Treatment of hairy cell leukemia
Published in Expert Review of Hematology, 2020
Dai Chihara, Robert J. Kreitman
The definition of CR includes absence of morphologic evidence of HCL in both blood and bone marrow aspirate and biopsy, and near normalization of peripheral blood counts without transfusion or growth factors for at least 4 weeks: hemoglobin > 11–12 g/dL, platelets > 100/nL, and absolute neutrophil count > 1.5/nL [6,16]. Patients in CR should have regression of splenomegaly by physical exam, although incomplete regression and even residual hypersplenism can persist despite CR [29]. This may be due to residual enlargement of non-hematologic structural components of the spleen which takes longer to resolve.

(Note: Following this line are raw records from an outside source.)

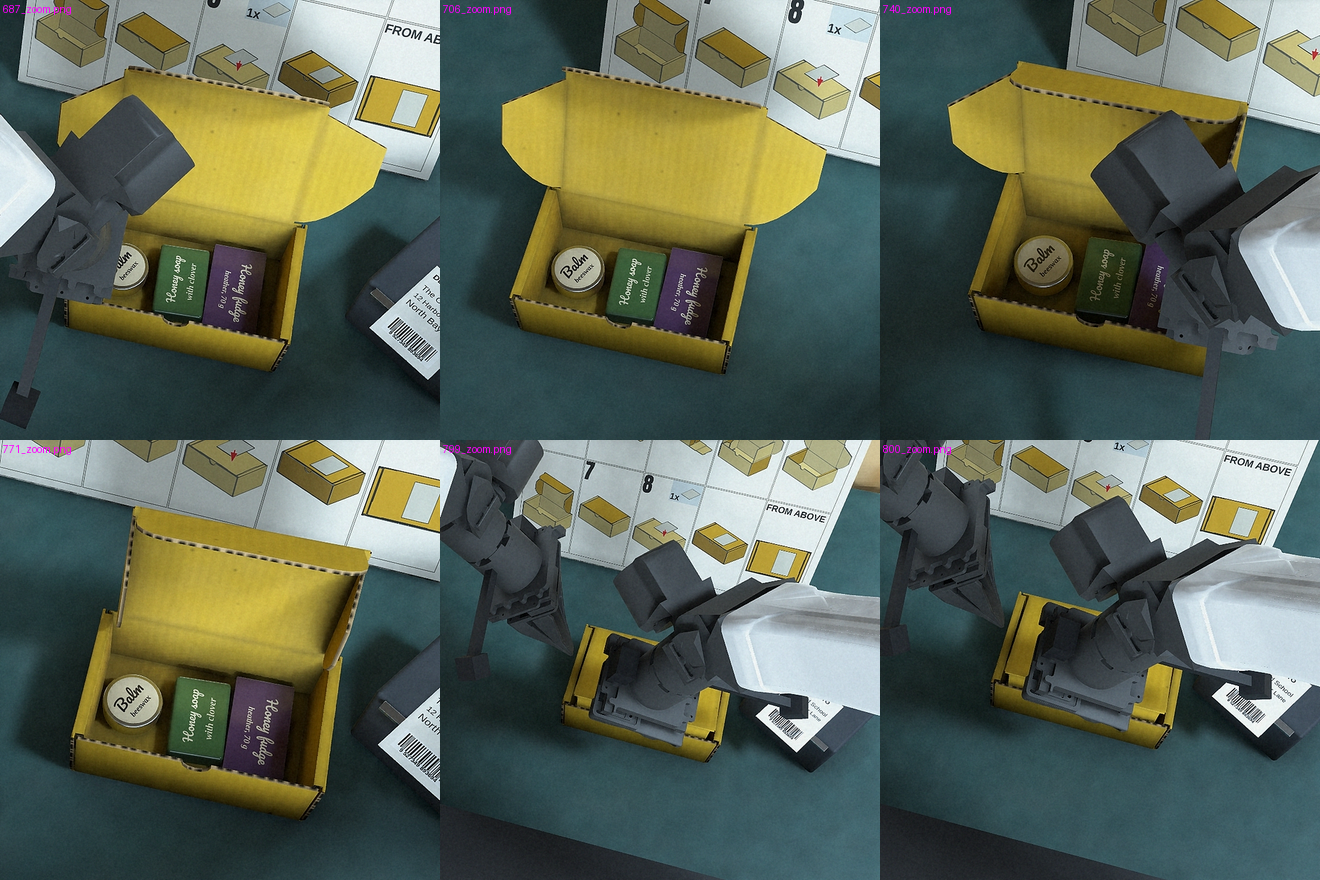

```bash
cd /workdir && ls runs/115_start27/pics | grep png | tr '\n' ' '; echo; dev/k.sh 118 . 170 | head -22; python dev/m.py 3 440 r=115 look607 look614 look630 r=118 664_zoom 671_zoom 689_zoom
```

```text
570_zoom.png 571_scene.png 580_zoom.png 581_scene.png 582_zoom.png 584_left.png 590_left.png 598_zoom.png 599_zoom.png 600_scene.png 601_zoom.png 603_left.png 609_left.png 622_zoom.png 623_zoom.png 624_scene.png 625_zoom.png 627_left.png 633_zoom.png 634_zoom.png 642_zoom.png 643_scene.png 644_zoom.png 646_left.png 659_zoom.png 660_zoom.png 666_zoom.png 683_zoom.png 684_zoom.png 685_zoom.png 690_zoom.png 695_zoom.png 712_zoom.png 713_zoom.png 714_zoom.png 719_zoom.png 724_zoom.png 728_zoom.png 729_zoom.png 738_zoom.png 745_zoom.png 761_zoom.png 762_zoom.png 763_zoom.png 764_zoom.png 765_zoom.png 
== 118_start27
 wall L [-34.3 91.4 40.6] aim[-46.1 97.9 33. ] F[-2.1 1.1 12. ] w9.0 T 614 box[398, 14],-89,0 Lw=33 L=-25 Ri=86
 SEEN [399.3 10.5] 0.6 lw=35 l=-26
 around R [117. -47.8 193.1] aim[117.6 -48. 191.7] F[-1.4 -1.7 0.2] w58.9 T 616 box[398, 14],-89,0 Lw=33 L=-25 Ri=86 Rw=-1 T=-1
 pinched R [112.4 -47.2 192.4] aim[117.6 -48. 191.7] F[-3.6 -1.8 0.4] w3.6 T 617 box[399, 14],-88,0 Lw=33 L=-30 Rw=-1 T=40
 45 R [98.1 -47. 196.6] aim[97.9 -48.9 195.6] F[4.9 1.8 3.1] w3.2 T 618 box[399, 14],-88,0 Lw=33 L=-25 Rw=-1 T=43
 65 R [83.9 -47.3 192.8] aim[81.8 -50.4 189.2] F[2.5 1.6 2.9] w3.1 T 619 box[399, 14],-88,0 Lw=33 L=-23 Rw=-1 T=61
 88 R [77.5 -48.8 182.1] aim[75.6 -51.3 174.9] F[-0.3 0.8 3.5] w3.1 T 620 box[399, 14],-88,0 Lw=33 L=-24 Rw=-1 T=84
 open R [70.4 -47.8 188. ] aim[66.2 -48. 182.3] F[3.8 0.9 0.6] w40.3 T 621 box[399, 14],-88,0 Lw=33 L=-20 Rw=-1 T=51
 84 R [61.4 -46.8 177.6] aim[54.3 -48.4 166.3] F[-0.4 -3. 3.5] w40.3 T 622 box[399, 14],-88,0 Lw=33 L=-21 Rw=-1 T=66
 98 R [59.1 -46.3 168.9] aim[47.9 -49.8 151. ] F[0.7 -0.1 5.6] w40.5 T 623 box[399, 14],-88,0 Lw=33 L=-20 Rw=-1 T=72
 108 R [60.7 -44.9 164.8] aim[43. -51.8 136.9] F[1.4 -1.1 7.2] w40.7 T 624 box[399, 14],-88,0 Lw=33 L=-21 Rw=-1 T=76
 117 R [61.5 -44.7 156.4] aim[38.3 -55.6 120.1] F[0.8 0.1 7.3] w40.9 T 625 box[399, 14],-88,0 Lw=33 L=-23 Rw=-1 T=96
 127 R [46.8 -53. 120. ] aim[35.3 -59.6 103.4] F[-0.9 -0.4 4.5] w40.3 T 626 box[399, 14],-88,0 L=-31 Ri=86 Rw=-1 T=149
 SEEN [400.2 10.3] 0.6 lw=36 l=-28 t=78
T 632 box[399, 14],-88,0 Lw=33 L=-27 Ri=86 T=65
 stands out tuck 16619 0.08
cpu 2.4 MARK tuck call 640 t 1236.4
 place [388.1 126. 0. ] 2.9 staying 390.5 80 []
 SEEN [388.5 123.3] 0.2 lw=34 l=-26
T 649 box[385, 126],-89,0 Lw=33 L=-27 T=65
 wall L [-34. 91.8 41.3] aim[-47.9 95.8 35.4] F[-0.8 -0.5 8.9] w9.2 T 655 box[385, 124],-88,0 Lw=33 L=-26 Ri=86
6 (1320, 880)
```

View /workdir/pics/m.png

In Partial remission (PR) but not CR, patients may have residual disease in the bone marrow by hematoxylin and eosin (H/E) stain [6,16,30]. PR by the consensus guidelines requires near normalization of the blood count as required by CR criteria and at least 50% reduction in organomegaly and bone marrow HCL infiltration [6,31]. Several protocols besides ours accepted >50% improvement in cytopenias as sufficient for PR [16,32,33], and in these protocols resolution of cytopenias to CR criteria qualified as a ‘good PR’ [32] or hematologic remission (HR) [34–37]. Our protocols have avoided the PR requirement for >50% improvement bone marrow infiltration due to the heterogeneity of marrow infiltration in multiply relapsed HCL. Also, we try to delay post-treatment bone marrow procedures until patients meet all other criteria to confirm CR. Also, for PR, we and others required 50% or greater reduction in circulating HCL cells [14,16,38], and we do not rely on physical exam to assess splenomegaly due to lack of accuracy and objectivity. Morphologic relapse includes leukemic cells in peripheral blood and/or bone marrow biopsy by morphologic stains, while hematologic relapse involves reappearance of cytopenias. Treatment is generally considered necessary for hematologic but not morphologic relapse, due to the long period of time which usually occurs between morphologic and hematologic relapse.